There is a misconception in contemporary popular culture that Jiang’s mythical mount is a Père David’s deer for the simple reason that this animal’s informal name is also ‘sibuxiang (四不像)’. The English Wikipedia entry ‘Père David’s deer’ claims, ‘By this name, this undomesticated animal entered Chinese mythology as the mount of Jiang Ziya in Fengshen Bang (translated as Investiture of the Gods), a Chinese classical work of fiction written during the Ming Dynasty.’ (cited on June 1, 2021)
As a matter of fact, historically and linguistically, there is no evidence to show that the nickname of Jiang’s mount and that of the Père David’s deer, though coincidentally identical, have had any connections until now. According to The Comprehensive Dictionary of Chinese Words and Phrases (汉语大词典), the so-called ‘most inclusive available Chinese dictionary’, the earliest citation of ‘sibuxiang’ meaning the Père David’s deer is from the book Information about Heilongjiang (黑龙江外记), which was completed in 1810, two centuries later than The Investiture of the Gods’s publication date.

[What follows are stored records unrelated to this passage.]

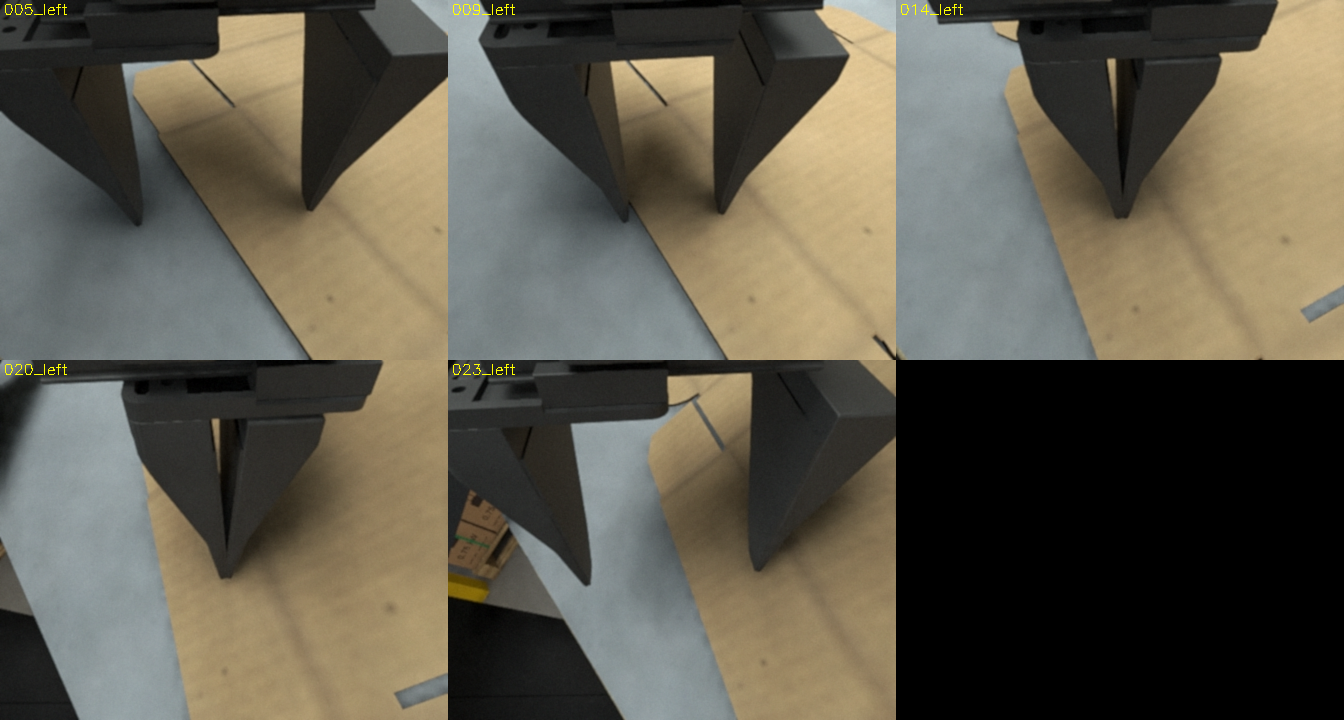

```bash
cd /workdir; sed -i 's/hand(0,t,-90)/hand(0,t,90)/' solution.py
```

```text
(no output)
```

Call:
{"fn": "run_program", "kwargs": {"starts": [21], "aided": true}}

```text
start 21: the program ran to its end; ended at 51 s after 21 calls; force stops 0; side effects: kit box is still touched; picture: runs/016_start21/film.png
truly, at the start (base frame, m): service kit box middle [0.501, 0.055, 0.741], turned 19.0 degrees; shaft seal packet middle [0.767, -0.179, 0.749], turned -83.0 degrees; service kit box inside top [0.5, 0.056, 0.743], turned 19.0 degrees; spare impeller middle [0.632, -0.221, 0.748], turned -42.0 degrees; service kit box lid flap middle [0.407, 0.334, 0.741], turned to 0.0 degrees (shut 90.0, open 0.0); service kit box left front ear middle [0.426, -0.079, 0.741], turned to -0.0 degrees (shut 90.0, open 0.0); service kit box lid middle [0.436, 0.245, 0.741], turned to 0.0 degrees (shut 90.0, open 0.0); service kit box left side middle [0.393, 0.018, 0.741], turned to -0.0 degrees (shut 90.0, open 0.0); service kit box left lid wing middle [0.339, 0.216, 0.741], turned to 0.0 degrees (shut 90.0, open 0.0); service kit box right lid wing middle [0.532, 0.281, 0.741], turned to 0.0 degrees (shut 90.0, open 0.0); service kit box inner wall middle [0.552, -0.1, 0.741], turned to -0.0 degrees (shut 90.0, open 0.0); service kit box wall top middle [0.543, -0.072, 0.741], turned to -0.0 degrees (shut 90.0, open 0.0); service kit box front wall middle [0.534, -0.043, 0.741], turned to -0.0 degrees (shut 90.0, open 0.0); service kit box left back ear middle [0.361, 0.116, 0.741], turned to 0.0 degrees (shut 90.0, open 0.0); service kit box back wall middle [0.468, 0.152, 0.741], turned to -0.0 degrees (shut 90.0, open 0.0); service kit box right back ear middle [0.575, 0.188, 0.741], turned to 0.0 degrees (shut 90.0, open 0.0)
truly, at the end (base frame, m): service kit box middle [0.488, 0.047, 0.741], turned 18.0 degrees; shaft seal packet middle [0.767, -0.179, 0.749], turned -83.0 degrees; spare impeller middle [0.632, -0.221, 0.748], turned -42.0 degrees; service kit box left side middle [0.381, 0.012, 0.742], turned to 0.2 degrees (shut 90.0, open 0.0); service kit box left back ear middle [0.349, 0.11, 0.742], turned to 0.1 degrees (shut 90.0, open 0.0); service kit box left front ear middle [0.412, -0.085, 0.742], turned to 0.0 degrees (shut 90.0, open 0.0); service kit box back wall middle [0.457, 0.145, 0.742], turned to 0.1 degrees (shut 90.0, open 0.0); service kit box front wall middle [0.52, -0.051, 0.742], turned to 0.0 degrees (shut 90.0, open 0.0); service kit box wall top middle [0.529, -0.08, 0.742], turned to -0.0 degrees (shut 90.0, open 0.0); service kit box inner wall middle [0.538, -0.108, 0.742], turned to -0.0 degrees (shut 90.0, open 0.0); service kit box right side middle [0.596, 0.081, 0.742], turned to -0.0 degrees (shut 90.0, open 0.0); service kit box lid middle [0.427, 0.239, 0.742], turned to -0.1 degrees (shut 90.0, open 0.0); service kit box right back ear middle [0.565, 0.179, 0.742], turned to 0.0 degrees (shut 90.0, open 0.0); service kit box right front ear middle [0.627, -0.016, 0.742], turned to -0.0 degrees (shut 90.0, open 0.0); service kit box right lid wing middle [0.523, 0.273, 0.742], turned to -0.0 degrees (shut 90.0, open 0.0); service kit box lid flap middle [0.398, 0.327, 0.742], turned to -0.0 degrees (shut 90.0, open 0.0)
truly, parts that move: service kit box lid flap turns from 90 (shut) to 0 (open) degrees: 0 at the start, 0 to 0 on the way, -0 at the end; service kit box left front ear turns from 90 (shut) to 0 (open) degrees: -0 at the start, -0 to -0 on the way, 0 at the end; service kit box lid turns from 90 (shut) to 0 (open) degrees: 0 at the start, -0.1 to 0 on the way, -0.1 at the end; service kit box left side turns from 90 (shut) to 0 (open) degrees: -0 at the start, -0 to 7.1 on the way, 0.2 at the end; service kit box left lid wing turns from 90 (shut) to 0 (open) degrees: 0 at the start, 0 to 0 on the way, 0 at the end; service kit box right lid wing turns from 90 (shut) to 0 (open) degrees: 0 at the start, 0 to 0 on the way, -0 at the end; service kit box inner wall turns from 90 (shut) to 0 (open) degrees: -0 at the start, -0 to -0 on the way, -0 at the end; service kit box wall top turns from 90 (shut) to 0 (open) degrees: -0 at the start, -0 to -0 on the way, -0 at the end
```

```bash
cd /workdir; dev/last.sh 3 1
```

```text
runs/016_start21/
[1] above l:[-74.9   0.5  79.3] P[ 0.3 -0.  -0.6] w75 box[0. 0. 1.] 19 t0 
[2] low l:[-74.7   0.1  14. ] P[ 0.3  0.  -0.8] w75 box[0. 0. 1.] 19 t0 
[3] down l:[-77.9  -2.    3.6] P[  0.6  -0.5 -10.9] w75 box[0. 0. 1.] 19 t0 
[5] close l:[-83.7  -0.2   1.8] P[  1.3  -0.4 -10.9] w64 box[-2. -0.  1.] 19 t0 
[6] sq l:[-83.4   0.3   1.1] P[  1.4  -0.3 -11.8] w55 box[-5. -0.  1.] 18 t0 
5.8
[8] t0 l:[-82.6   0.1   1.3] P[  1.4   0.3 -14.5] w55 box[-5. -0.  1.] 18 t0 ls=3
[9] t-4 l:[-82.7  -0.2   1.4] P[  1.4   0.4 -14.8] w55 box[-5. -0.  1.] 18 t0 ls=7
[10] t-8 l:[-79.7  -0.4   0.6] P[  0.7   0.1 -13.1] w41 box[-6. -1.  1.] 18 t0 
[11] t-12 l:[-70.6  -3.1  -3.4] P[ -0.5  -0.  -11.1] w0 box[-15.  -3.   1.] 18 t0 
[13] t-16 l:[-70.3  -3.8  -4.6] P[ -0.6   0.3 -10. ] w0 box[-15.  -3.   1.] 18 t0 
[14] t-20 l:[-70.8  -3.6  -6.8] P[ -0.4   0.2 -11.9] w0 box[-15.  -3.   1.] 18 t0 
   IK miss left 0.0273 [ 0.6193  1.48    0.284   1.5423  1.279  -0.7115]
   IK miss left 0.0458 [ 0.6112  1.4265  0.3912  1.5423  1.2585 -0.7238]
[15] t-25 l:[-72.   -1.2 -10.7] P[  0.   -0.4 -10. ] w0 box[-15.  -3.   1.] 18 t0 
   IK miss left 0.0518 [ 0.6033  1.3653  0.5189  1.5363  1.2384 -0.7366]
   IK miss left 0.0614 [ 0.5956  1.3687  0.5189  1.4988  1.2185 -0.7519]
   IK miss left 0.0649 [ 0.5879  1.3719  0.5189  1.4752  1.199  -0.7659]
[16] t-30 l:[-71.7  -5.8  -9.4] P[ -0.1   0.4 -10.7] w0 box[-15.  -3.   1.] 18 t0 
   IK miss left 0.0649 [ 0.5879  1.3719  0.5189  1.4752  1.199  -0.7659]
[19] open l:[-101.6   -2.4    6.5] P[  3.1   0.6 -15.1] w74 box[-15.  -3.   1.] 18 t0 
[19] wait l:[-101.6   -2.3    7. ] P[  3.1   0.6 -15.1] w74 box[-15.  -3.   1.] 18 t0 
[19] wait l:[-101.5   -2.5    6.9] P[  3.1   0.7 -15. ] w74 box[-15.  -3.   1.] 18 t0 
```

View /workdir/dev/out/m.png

In the earliest reference book that explains the Père David’s deer’s nickname, Research into the Origins of Colloquialism (俗语考原), published in 1937, the animal is said to have acquired its nickname because of ‘its having the head of a deer, the feet of an ox, the tail of a donkey, and the neck and back of a camel (其头类鹿，脚类牛，尾类驴，颈背类骆驼)’, which has little to do with the description of Jiang’s mount in the Ming novel mentioned above. As nobody has explicated this entangled mess properly, we have to make do with the screen image of Jiang riding an elaphure.